La loi Molac sur les langues régionales : conforme ou pas conforme ?
C'est ce mercredi que le Conseil constitutionnel devrait rendre son délibéré sur la conformité des douze articles de la loi Molac avec la Constitution de la République française.
Elle a été votée conforme une première fois le 8 avril par l'Assemblée nationale, par rapport au texte adopté précédemment par le Sénat. Mais tout au long de la discussion en deuxième lecture à l'Assemblée, le ministre Jean-Michel Blanquer n'a pas cessé de de faire remarquer que telle ou telle formulation pouvait ne pas être conforme à la Constitution. Rien n'y a fait : une large majorité de l'Assemblée, y compris au sein du groupe LREM, a adopté la proposition de loi dans les mêmes termes que le Sénat. À chaque vote, le ministre a été mis en échec.
Qu'a donc fait l'honorable Mister Blanquer pour éviter que la loi soit promulguée en l'état ? Via son cabinet, il a téléguidé en sous-main un recours de la minorité du groupe LREM devant le Conseil constitutionnel. Le procédé n'est pas courant, mais ça se fait apparemment, ce qui a semé la zizanie au sein même de la majorité. Tout ça, sous prétexte de renforcer la loi au regard de la Constitution. C'est curieux, mais c'est à peu près le même argument qu'avait utilisé le président Jacques Chirac quand il s'était agi de ratifier la Charte européenne des langues régionales ou minoritaires. On sait ce qu'il en est advenu.
Une décision attendue, car lourde de conséquences
Que va faire le Conseil constitutionnel ? Il n'y a que deux possibilités. Ou il censure tout ou partie de la loi Molac. Ou il la valide. Les points de vue en la matière sont contradictoires.
Dans une vidéo postée sur Youtube, Jean-Jacques Urvoas, ancien Garde des sceaux, fait référence aux décisions antérieures du Conseil constitutionnel, notamment une datant de 1991 : "s'il y avait une contrainte [dans la loi Molac], ce ne serait pas conforme. Quand c'est une possibilité, c'est évidemment parfaitement compatible". Le Conseil constitutionnel a par ailleurs déjà statué, souligne l'ancien ministre, sur le fait que "l'enseignement par immersion n'est pas incompatible avec les valeurs de la République, si ça n'a pas pour conséquence de soustraire les élèves de l'enseignement aux obligations du service public. Et c'est, affirme-t-il, un argument qui ne vaut pas pour la proposition de loi de Paul Molac."
À l'inverse, un illustre inconnu, mais un personnage important du nom de Jean-Éric Schoettl, qui a été de 1997 à 2007 le secrétaire général du Conseil constitutionnel, interviewé par Michel Feltin-Palas pour le site en ligne de L'Express, revient sur un article de la loi Molac imposant à la commune de résidence de l'enfant de verser le forfait scolaire à celle qu'il fréquenterait pour bénficier de l'enseignement de la langue régionale.
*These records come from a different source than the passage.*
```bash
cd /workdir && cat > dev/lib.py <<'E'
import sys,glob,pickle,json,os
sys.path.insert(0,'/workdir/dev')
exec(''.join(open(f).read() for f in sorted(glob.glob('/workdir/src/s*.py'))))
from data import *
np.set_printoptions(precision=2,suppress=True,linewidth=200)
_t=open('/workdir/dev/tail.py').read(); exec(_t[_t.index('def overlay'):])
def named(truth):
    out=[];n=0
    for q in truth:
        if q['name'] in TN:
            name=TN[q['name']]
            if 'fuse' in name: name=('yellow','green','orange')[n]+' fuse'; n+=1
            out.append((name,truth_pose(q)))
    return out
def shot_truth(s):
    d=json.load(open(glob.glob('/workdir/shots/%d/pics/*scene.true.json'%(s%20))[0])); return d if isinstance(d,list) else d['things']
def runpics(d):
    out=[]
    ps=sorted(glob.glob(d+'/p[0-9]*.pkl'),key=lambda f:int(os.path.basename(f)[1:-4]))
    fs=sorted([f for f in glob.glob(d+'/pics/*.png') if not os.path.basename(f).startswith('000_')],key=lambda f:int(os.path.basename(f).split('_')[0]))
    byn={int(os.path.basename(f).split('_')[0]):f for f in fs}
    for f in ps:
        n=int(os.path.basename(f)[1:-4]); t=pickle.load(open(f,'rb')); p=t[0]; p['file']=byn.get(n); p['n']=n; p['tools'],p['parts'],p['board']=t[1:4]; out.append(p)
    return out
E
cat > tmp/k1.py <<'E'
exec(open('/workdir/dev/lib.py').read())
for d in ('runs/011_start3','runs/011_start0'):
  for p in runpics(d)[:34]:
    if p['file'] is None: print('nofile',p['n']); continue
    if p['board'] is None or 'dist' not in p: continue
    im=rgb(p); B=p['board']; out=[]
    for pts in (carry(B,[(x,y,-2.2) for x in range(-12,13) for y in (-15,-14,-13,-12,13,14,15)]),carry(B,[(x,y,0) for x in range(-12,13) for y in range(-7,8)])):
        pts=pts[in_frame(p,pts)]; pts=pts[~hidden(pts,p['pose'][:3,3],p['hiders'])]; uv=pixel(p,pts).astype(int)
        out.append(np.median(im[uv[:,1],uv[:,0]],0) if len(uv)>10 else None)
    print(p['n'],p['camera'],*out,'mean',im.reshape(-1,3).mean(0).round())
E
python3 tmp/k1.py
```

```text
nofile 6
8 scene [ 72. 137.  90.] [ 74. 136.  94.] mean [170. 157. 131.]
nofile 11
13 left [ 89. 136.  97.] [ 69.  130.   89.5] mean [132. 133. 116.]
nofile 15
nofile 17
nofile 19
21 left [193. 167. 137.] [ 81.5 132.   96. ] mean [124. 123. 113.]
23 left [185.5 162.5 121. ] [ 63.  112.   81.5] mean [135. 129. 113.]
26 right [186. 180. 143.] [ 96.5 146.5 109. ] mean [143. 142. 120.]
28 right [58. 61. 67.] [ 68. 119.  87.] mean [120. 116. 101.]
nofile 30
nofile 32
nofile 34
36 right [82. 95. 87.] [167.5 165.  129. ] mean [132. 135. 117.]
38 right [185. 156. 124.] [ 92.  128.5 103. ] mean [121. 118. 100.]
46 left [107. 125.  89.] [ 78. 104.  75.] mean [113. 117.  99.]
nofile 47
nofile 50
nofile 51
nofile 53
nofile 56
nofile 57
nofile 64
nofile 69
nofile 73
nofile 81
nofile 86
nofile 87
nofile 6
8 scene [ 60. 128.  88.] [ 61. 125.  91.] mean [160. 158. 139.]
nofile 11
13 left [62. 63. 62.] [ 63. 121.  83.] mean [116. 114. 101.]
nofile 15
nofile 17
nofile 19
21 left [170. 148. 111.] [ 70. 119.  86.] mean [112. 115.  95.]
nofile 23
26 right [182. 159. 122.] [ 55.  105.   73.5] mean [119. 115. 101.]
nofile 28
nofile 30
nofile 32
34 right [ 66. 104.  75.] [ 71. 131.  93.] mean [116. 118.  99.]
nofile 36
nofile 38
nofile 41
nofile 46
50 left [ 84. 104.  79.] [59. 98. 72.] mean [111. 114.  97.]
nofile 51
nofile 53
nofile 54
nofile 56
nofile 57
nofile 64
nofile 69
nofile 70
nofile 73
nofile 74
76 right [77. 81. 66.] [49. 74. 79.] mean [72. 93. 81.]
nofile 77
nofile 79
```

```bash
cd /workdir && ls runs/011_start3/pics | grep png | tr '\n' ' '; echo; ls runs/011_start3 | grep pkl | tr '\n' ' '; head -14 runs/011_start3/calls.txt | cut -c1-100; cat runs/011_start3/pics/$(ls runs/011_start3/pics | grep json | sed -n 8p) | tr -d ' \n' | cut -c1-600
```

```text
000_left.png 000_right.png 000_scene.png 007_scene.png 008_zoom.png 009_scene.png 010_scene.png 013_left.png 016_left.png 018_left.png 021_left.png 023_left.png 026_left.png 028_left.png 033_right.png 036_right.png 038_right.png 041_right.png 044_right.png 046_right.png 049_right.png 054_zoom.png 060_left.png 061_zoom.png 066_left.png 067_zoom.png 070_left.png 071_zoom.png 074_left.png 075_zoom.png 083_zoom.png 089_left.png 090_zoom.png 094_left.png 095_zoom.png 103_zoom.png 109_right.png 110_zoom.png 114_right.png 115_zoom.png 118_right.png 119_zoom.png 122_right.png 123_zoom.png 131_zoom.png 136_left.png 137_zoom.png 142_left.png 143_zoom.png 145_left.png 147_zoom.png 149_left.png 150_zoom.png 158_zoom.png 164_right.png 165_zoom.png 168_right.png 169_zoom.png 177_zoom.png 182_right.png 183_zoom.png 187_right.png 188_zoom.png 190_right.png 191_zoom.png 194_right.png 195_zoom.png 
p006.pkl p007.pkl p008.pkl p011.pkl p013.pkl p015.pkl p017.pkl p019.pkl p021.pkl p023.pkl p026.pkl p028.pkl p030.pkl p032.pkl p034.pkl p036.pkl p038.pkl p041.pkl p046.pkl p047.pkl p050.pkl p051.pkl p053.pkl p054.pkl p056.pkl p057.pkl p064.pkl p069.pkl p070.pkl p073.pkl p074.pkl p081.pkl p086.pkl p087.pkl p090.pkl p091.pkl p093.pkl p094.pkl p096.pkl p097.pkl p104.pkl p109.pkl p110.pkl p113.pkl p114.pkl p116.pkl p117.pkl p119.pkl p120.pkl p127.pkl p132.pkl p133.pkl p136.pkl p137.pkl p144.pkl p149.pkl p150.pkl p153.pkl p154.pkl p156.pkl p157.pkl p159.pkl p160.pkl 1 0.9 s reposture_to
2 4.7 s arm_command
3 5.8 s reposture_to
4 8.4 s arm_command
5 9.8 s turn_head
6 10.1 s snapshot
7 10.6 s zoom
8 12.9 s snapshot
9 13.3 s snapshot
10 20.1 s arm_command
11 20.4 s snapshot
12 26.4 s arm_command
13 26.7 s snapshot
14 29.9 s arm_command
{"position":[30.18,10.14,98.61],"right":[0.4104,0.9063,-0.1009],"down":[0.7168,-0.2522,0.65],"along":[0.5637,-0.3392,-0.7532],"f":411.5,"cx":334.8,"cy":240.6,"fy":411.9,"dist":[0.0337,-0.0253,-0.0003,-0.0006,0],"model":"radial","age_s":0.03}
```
Ce serait une première, explique-t-il en substance, et "cela s'oppose au principe de libre administration des collectivités territoriales". Quant à l'enseignementpar immersion d'une langue régionale dans l'enseignement public, il ne faut pas y penser : "j'ai beaucoup de tendresse pour les langues régionales, déclare M. Schoetl, mais je ne leur sacrifierai pas la liberté, l'égalité et l'indivisibilité de la République." De toute façon, ajoute-t-il, "les langues régionales s'éteignent naturellement. Il ne servirait à rien de faire de l'acharnement artificiel".
Michel Feltin-Palas a raison d'observer que le droit constitutionnel n'a rien à voir avec une science exacte. Mais on devrait connaître sans tarder désormais la décison très attendue qu'auront prise les membres actuels du Conseil constitutionel. Quelle qu'elle soit, elle ne sera pas sans conséquences.